When the nature of the copy causes the source memory to be contiguous, there is a single cudaMemcpyAsync call, which is much faster than the GPU kernel. (5 copies are shown due to 5 measurement iterations). Here, we can also see that OpenMPI's unnecessary synchronizations degrade performance by causing the GPU to be idle.
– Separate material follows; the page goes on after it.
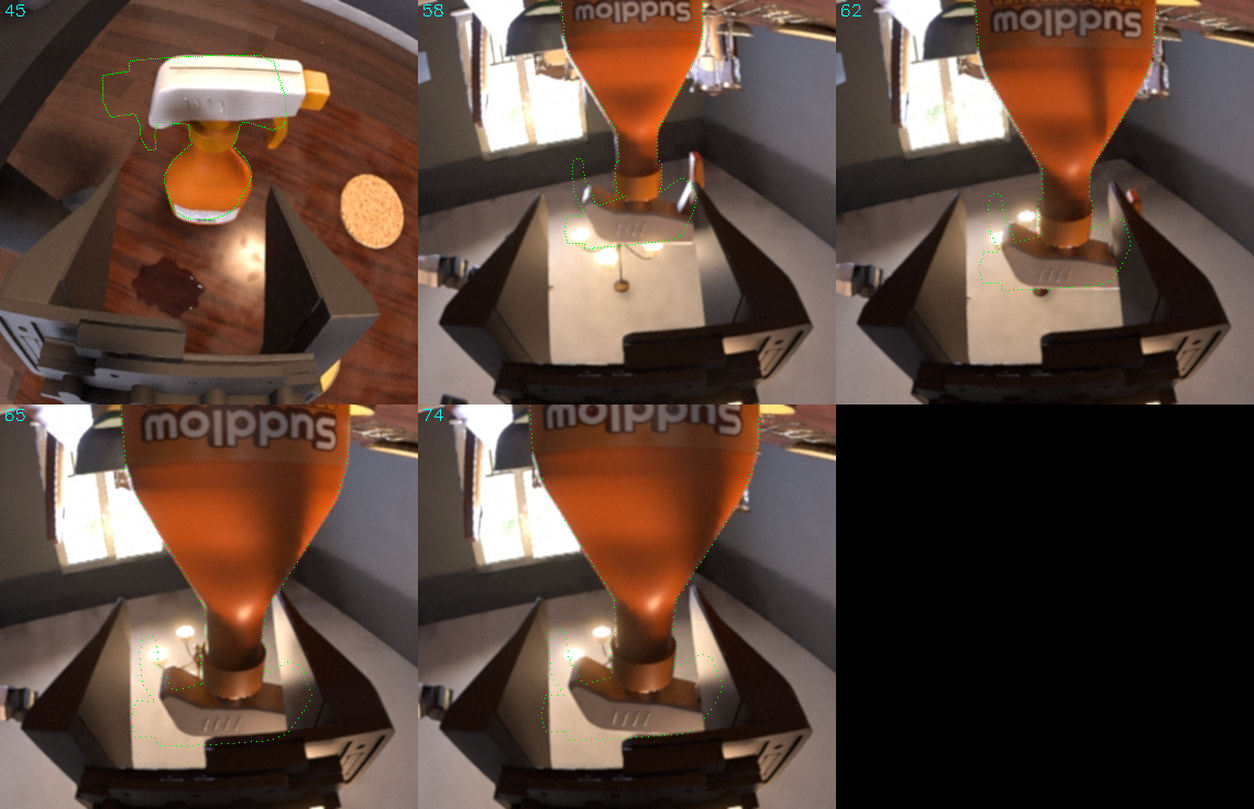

The GPU kernel performance is limited by inefficient use of DRAM bandwidth. For example, when loading a single byte separated by hundreds of bytes, most of each 128B cache line is wasted. For the contiguous 1 MiB transfers, where the kernel is slower, performance is limited by each 32-thread warp collaboartively loading 32B.
Conclusion
Despite this being an open problem for years, it seems there is much work to do on fast handling of MPI datatypes on GPUs. Even relatively simple cases such as strided tensors behave very poortly.
MPI implementors should probably analyze the datatypes at MPI_Type_commit to determine if there is a high-performance way to handle pack and unpack.
Future uses of that datatype should use the appropriate fast path, dropping back to cudaMemcpyAsync when no better option is available.